К стенду подходит группа туристов, и экскурсовод с бейджиком на лацкане «Галина Богданович» – та самая научный сотрудник, автор мирных снимков – рассказывает:

– На каком участке обороны погиб Андрей Кобранов, мы не знаем, возможно, защищал это самое здание, где находилась казарма 84-го стрелкового полка. Письмо нам передала его дочь. А теперь обратите внимание вот на этот портрет. За месяц до начала войны солдат Виталий Яковлев, в прошлом учитель рисования, нарисовал своего друга и земляка Анатолия Андреенкова. Тот отправил рисунок матери на Смоленщину. Когда в её деревню пришли немцы, она не стала снимать портрет сына со стены, хотя тот изображён был в форме красноармейца. Сняла и забрала с собой, лишь когда уходила к партизанам.

Портрет Анатолия Андреенкова

Сам Анатолий при защите крепости попал в плен, бежал, потом воевал на фронтах Великой Отечественной. В 44-м году его отпустили на побывку. Дом и вся деревня его были сожжены немцами. Из довоенных вещей остался только этот сохранённый портрет. В 70-е годы Анатолий Егорович приезжал к нам в музей и передал этот рисунок. Прожил он до 90 лет.

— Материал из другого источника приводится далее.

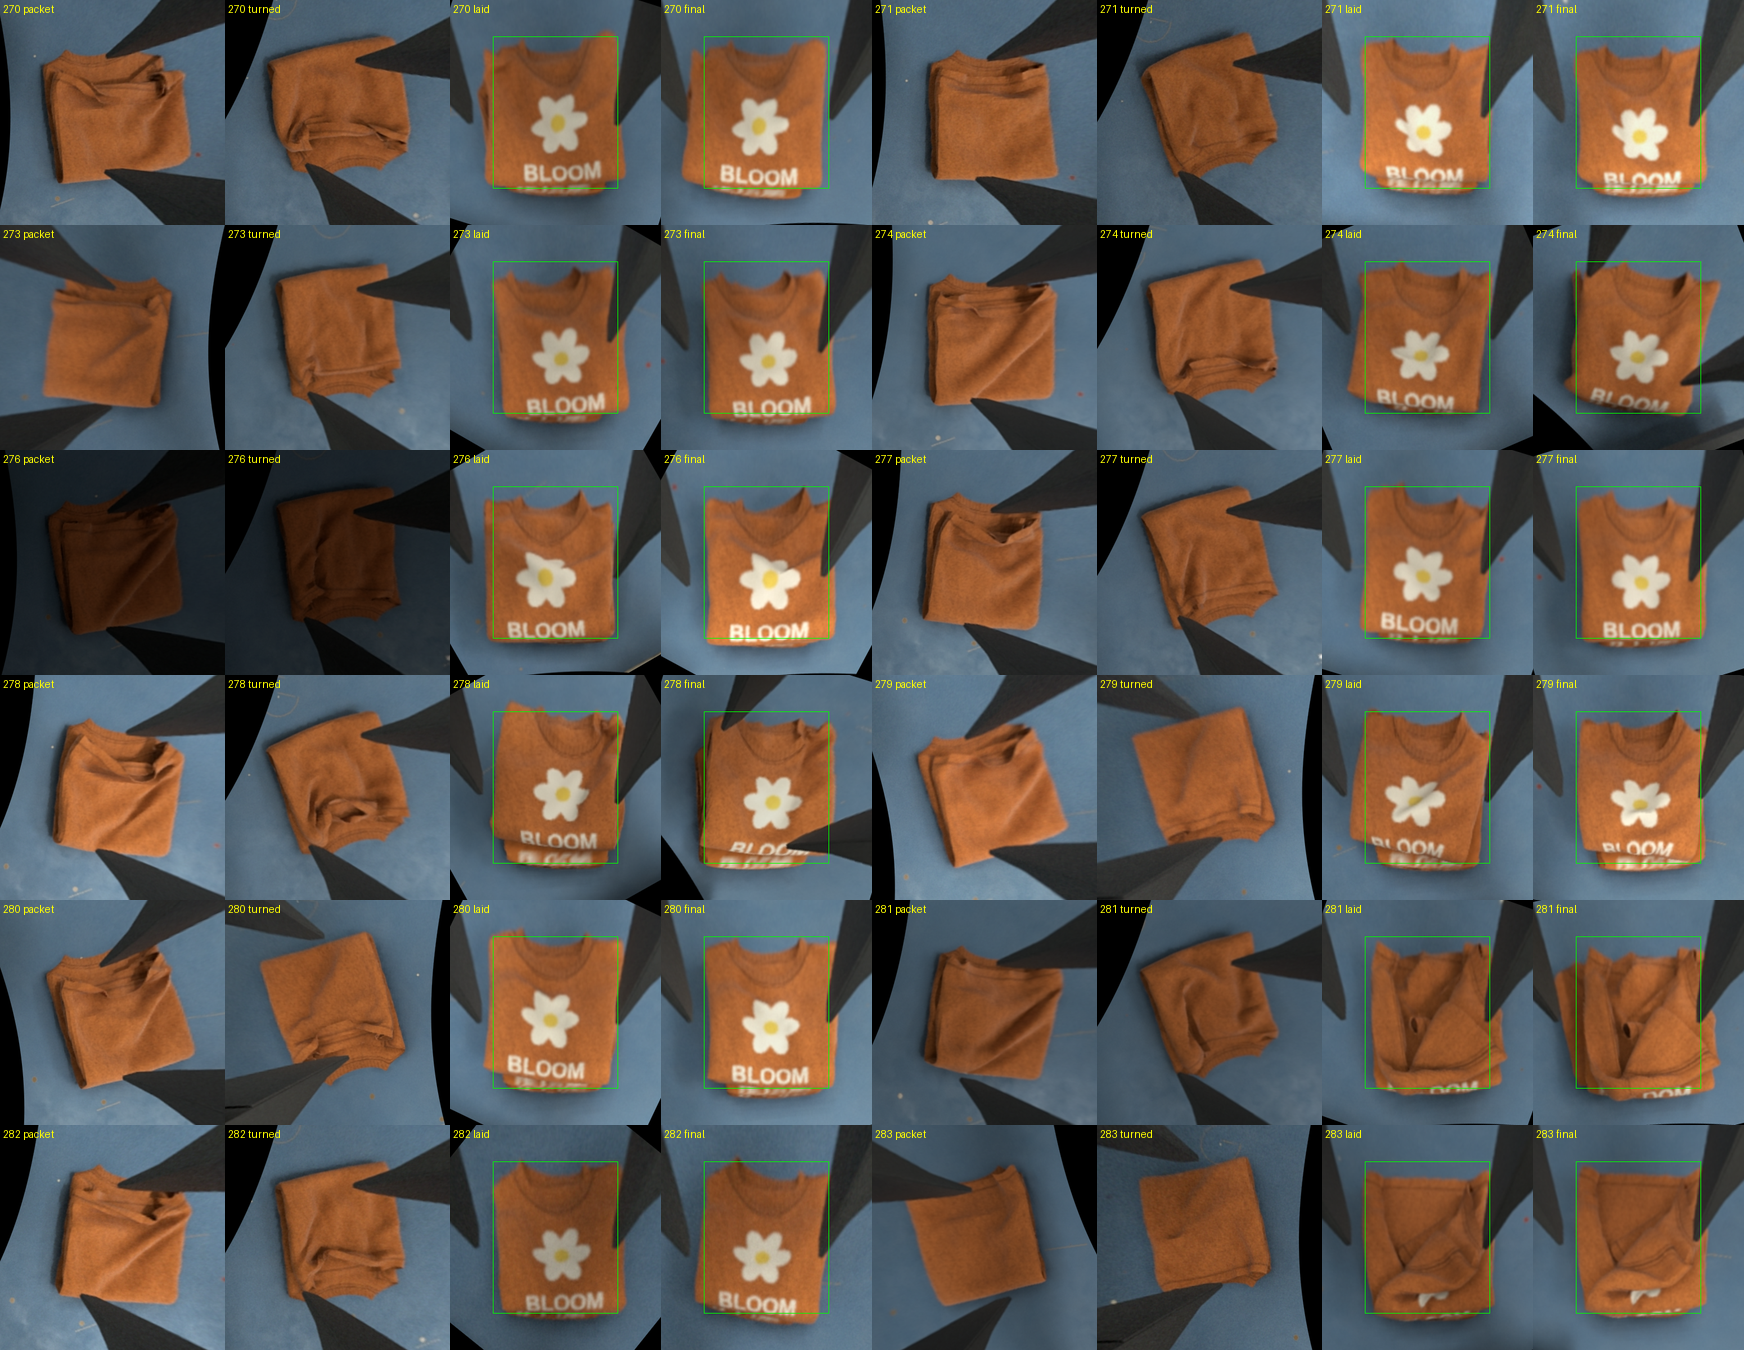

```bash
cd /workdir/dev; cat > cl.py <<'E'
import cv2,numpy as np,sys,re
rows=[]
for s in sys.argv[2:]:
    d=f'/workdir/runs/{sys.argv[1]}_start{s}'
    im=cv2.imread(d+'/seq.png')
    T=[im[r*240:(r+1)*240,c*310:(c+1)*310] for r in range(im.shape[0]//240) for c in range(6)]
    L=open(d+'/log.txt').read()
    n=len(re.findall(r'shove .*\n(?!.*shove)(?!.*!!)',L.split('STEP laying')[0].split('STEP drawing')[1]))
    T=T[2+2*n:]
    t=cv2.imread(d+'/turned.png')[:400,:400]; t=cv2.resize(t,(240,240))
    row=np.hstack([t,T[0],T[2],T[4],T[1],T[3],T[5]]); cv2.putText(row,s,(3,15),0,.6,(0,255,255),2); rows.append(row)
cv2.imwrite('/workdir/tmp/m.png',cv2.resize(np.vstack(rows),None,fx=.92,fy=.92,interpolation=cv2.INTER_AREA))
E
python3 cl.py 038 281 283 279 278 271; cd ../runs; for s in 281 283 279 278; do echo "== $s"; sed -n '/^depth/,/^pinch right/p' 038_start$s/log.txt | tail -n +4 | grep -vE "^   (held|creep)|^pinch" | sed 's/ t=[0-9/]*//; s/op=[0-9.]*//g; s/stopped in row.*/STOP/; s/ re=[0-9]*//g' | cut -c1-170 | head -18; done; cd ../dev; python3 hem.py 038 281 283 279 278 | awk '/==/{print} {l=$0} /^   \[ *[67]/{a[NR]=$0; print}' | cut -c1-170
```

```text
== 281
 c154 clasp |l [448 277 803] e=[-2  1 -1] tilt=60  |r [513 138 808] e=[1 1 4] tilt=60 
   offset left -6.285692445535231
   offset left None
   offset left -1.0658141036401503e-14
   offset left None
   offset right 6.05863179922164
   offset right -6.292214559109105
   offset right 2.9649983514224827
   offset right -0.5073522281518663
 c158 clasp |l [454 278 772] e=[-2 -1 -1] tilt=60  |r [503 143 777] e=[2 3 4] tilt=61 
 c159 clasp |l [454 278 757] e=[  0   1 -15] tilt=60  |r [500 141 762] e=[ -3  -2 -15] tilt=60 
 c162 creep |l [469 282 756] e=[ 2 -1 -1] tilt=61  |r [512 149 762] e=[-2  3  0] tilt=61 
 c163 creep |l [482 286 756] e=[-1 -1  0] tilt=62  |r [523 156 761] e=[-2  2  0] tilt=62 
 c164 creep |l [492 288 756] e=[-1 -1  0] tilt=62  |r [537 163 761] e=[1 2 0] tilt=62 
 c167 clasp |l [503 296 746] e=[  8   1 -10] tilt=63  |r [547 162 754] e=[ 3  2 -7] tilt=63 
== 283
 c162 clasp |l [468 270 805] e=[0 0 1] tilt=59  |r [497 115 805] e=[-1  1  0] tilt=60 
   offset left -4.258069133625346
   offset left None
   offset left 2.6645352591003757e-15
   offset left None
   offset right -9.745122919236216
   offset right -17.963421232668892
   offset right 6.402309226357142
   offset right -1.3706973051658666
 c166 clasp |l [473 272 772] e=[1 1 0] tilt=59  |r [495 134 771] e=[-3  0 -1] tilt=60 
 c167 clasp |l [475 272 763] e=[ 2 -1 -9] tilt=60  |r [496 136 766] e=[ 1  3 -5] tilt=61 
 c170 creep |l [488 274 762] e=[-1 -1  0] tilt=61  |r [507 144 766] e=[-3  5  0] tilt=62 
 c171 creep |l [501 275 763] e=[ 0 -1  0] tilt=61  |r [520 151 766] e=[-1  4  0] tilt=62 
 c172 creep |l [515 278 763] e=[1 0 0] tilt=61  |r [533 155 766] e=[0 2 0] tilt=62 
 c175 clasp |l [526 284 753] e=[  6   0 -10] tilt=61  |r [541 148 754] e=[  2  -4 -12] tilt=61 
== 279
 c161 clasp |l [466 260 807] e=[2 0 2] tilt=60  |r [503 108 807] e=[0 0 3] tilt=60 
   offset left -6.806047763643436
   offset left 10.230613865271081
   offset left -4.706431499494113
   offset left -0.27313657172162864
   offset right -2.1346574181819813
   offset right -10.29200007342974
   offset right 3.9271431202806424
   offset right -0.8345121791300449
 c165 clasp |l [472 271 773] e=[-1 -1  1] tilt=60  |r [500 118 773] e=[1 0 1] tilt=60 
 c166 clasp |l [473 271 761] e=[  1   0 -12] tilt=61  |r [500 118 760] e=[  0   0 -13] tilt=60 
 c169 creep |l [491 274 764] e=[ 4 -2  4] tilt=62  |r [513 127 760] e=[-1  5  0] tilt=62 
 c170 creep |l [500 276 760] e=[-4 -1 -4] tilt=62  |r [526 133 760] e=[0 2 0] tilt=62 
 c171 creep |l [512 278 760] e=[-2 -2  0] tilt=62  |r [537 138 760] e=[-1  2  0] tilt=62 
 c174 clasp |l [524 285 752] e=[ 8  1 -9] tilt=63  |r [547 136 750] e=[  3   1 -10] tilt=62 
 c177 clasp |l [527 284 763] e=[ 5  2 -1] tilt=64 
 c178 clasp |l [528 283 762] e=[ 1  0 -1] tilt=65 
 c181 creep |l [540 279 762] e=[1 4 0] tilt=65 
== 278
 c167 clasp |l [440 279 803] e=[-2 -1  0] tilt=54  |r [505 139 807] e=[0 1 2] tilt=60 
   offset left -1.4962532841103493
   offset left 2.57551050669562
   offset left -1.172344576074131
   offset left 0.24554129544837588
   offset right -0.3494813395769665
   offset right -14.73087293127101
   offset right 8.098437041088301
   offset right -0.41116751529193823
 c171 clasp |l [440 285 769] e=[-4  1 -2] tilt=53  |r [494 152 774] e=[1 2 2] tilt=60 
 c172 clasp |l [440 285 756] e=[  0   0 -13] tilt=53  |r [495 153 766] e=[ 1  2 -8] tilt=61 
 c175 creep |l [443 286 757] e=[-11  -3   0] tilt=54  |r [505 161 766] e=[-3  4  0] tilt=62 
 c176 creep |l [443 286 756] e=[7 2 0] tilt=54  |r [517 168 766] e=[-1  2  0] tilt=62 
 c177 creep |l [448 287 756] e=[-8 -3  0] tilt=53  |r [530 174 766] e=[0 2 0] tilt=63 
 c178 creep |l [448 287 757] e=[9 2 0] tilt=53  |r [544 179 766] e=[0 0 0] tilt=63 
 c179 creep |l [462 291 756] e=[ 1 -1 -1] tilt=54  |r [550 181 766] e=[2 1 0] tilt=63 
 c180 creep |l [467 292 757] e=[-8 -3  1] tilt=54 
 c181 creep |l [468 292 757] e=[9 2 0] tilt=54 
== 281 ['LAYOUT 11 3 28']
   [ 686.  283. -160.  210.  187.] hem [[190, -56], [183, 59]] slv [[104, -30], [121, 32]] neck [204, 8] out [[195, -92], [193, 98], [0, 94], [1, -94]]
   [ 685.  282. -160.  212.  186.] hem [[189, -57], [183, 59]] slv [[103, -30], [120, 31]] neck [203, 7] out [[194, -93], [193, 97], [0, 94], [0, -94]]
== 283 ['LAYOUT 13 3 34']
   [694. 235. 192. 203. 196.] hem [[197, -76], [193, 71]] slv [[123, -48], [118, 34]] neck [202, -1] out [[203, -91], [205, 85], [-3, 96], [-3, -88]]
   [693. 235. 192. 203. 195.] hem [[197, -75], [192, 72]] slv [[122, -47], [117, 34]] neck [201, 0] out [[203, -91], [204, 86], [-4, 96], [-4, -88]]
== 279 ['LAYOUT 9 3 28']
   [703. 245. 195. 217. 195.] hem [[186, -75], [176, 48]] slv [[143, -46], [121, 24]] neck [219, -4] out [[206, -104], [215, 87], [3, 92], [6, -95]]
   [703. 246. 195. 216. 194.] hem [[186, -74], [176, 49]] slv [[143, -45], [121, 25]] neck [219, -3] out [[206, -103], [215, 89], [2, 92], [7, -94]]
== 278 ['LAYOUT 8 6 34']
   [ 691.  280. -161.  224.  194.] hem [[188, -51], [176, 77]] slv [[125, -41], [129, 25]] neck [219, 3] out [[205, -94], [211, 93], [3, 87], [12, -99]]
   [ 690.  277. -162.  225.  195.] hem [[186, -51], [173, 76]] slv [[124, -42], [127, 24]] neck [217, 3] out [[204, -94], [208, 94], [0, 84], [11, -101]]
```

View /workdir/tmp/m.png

– А что было с художником? – вставляю вопрос.

– Он тоже попал в плен и там погиб, в концентрационном лагере… А вот этот стенд – про быт жён командиров. Они были очень боевые, активные, под стать мужьям: занимались художественной самодеятельностью, организацией спортивных состязаний, кто-то вышивал, кто-то шил одежду. Я вот пытаюсь увидеть всё их глазами. Мирный день, суббота, вечером привезли в гарнизон кино. Спать легли поздно, поскольку завтра выходной. И вдруг… взрывы, звон разбитого стекла. Одной из первых в крепости загорелась деревянная конюшня. Ослеплённые огнём, лошади вырвались наружу, бежали, натыкались на деревья и дальше бежали. Горит всё. Апокалипсис. Уже и враги в крепости, стреляют. Есть фотография, сделанная с немецкого самолёта: вся земля в воронках – лунный пейзаж. Но выжили, и было много участков сопротивления.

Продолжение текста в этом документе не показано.